Petitioner argues that the job reassignment was not a tangible employment action in this case because it did not affect White’s compensation or job title, but rather the mix of duties she performed within her job description. The suspension also was not a tangible employment action under this standard, petitioner argues, because it did not represent the final decision of the employer (which, after investigation, repudiated the charge of insubordination and reinstated White with back pay).

(3) The Solicitor General, appearing as amicus supporting respondent, urges the Court to adopt essentially the same standard as petitioner, but argues that the suspension and reassignment in this case constitute “tangible employment actions.”

(4) Interestingly, the Solicitor General specifically disavows the interpretation put forward by the EEOC in its Compliance Manual and as an amicus in this case before the Sixth Circuit. The EEOC interprets Section 703 to prohibit any conduct that would deter a reasonable person from complaining about discrimination or cooperating with the EEOC. This view has been adopted by the Seventh, Ninth and D.C. Circuits.

(5) Finally, although petitioner won under the “adverse employment action” standard below, and urged the Sixth Circuit to adopt the EEOC standard at the en banc stage, petitioner now urges the Supreme Court to hold that there is no minimum threshold at all for actionable retaliation under Section 703 — so long as the action is adverse to the employee and is because of the employee’s protected conduct, it is actionable.

Implications

This case could have substantial implications for the administration of Title VII. Most obviously, the Court could state the proper standard for evaluating retaliation claims, which are an increasingly common aspect of Title VII litigation (the EEOC receives some 20,000 retaliation complaints each year). Given the inherent indeterminacy of most of the candidate standards, how the Court resolves the particular claims of retaliation in this case could be just as important, providing concrete examples to employers, workers and the lower courts.

Moreover, were the Court to accept petitioner’s dual assertions — that Section 704 prohibits the same scope of conduct as Section 703 and that both are limited to “tangible employment actions” under Ellerth — the case could have a potentially significant impact on ordinary Title VII discrimination claims as well. That is, if the Court holds that outside of the hostile work environment context, Title VII requires proof of a “tangible employment action” and construes that term narrowly, employers will have achieved a substantial narrowing of the scope of Title VII liability. On the other hand, if the Court agrees with the general view that a “tangible employment action” is required, but construes the term broadly, it will have increased the scope of supervisor conduct for which employers are automatically liable under the agency principles in Ellerth.

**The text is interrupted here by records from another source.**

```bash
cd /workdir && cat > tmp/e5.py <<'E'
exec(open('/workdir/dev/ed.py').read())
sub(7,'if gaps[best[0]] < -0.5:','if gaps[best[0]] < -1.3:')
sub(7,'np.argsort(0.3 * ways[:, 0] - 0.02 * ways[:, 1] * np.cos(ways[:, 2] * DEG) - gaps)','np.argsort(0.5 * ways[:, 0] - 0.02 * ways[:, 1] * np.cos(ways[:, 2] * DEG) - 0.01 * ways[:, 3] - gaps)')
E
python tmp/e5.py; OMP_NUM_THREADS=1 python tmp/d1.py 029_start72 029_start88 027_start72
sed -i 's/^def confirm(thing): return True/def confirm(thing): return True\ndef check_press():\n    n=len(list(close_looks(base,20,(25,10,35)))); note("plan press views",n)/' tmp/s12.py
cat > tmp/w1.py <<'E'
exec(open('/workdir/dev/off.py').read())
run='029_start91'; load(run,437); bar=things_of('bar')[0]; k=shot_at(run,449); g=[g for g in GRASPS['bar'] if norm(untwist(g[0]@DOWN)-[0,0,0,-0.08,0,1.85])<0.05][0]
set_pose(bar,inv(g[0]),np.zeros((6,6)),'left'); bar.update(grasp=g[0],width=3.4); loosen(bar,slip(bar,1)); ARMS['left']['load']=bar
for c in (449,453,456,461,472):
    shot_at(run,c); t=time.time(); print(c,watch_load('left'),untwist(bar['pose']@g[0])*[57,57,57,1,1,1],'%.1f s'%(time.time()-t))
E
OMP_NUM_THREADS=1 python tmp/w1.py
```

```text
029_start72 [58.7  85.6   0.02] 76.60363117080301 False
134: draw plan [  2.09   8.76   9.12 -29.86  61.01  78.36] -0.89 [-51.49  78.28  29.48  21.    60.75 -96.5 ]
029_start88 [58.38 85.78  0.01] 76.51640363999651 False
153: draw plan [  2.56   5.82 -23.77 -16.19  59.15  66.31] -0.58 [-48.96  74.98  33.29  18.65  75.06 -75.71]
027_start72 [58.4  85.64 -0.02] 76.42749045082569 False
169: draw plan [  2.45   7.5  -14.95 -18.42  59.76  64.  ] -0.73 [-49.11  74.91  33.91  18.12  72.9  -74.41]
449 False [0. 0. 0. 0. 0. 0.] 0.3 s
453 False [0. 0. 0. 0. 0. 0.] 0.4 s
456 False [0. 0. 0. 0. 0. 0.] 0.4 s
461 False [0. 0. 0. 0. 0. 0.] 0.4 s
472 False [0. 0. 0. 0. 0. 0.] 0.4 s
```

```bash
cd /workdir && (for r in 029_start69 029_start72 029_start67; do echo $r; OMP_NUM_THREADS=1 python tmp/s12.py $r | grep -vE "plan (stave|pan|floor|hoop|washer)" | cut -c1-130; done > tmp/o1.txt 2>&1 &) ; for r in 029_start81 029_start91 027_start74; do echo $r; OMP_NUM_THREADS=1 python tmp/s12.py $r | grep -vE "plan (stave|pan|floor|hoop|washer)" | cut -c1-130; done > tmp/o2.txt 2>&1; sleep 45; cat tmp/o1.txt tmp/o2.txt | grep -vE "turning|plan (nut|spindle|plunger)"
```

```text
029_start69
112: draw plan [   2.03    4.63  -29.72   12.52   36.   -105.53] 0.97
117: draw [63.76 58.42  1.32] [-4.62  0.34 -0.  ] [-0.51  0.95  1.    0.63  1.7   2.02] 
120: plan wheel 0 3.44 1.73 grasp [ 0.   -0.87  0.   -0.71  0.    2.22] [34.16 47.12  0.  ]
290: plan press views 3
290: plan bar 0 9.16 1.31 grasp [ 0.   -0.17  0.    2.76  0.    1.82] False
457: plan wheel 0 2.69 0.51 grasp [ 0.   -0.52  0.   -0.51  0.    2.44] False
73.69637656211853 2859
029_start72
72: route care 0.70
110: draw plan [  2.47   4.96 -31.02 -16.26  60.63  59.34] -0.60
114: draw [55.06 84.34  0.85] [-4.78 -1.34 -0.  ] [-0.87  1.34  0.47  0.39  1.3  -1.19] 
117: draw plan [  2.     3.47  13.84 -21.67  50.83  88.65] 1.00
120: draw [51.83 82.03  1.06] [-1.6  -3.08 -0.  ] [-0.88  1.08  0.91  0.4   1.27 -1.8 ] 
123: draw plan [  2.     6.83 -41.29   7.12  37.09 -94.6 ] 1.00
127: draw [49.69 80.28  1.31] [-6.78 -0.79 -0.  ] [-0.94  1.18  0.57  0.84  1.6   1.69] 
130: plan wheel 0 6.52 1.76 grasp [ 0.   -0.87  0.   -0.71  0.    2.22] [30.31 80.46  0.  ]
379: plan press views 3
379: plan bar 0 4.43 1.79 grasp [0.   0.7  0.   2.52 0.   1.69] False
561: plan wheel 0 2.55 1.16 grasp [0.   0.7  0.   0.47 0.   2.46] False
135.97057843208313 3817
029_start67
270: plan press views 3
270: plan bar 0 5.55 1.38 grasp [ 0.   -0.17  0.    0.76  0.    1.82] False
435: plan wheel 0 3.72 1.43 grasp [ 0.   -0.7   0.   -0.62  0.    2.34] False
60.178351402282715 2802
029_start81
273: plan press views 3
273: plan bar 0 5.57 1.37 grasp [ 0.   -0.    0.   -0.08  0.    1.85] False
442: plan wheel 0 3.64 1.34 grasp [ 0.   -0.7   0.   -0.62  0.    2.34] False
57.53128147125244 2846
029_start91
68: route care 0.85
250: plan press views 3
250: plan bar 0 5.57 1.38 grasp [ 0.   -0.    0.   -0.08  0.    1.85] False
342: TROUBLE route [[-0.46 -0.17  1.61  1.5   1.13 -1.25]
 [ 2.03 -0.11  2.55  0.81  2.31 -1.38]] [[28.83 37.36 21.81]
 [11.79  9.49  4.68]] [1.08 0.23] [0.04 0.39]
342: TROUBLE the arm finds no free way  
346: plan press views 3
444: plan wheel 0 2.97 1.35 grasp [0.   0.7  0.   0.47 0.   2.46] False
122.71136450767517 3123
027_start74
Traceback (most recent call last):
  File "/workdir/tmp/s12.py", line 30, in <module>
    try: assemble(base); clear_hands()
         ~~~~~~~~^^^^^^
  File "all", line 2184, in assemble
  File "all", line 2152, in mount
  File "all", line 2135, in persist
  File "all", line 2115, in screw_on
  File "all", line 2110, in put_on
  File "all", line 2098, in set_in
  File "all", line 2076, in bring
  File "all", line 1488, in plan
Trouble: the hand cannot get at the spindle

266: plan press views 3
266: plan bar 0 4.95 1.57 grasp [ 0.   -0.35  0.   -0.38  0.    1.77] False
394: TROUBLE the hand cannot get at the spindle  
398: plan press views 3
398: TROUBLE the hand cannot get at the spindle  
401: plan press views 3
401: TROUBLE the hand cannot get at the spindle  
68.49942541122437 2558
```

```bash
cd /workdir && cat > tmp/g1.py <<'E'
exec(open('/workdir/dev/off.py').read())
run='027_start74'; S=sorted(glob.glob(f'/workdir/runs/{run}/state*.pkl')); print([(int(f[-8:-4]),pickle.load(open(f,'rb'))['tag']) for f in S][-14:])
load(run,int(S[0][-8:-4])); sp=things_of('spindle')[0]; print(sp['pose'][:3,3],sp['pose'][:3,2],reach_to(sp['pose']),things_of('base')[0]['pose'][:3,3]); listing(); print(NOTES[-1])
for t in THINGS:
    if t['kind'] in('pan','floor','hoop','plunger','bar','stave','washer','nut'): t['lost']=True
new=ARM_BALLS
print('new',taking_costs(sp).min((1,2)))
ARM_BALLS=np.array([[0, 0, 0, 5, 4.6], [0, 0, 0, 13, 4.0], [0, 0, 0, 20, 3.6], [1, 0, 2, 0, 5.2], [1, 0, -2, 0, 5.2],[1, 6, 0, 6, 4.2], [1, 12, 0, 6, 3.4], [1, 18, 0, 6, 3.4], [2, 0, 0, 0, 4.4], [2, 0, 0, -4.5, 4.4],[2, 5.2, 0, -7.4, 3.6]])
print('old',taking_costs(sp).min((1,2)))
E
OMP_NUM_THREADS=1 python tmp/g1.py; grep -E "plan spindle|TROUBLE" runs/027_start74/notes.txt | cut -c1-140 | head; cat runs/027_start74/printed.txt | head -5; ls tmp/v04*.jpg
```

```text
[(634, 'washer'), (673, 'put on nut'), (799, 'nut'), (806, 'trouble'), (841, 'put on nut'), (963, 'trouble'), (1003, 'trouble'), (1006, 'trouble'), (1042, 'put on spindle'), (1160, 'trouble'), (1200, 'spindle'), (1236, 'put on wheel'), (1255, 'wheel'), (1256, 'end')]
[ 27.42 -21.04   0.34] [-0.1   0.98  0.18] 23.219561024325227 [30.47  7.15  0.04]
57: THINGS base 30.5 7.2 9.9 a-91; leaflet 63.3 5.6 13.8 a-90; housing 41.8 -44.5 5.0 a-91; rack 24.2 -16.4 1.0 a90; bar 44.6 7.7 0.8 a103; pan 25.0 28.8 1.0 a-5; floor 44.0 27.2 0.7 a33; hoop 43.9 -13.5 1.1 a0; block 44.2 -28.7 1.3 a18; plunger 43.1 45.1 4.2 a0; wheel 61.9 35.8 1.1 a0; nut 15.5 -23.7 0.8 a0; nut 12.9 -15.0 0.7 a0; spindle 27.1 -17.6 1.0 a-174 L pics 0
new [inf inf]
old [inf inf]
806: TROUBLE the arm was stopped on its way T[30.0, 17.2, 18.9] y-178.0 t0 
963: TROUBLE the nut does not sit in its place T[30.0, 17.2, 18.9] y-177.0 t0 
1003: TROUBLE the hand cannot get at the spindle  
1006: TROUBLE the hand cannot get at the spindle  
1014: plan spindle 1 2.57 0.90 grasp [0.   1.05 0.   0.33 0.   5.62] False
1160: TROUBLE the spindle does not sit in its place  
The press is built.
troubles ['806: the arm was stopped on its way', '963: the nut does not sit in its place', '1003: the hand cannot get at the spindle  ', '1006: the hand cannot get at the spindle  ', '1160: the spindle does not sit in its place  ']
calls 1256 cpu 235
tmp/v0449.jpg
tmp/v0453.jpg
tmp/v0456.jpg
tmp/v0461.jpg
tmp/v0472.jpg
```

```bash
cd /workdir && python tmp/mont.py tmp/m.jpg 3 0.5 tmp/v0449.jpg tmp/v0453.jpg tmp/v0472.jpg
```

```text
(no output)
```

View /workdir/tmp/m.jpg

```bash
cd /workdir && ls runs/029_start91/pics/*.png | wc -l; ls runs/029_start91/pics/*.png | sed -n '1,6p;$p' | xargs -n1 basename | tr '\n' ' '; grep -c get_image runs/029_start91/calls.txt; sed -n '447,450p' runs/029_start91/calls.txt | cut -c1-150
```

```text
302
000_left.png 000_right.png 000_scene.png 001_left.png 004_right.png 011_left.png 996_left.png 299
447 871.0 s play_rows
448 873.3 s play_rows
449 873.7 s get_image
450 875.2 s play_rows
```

Postscript on the SG’s Position

One might wonder how it is that the EEOC and Solicitor General ended up taking different positions in the very same case. The disconnect arises principally because the EEOC is a quasi-independent agency. Most federal agencies are required to obtain the approval of the Solicitor General prior to filing an amicus brief in a court of appeals. The purpose of this rule is to promote uniformity of the Government’s litigating positions in the courts of appeals. However, the EEOC does not require such approval. But the EEOC does not have similar independent litigating authority in the Supreme Court, where the Solicitor General must represent the agency. But the SG also represents the Civil Division of the Department of Justice, which routinely defends the federal government against Title VII suits by federal employees and which traditionally takes a narrower view of Title VII than does the EEOC. It falls upon the SG to weigh the competing interests and arguments in deciding what interpretation of Title VII to support in the Supreme Court. In this case, the result of that struggle is evident not only in the arguments in the Government’s brief, but also in the names of the brief’s cover — conspicuously absent are the names of anyone from the EEOC, replaced instead by attorneys from the Department of Justice (mostly the Civil Division).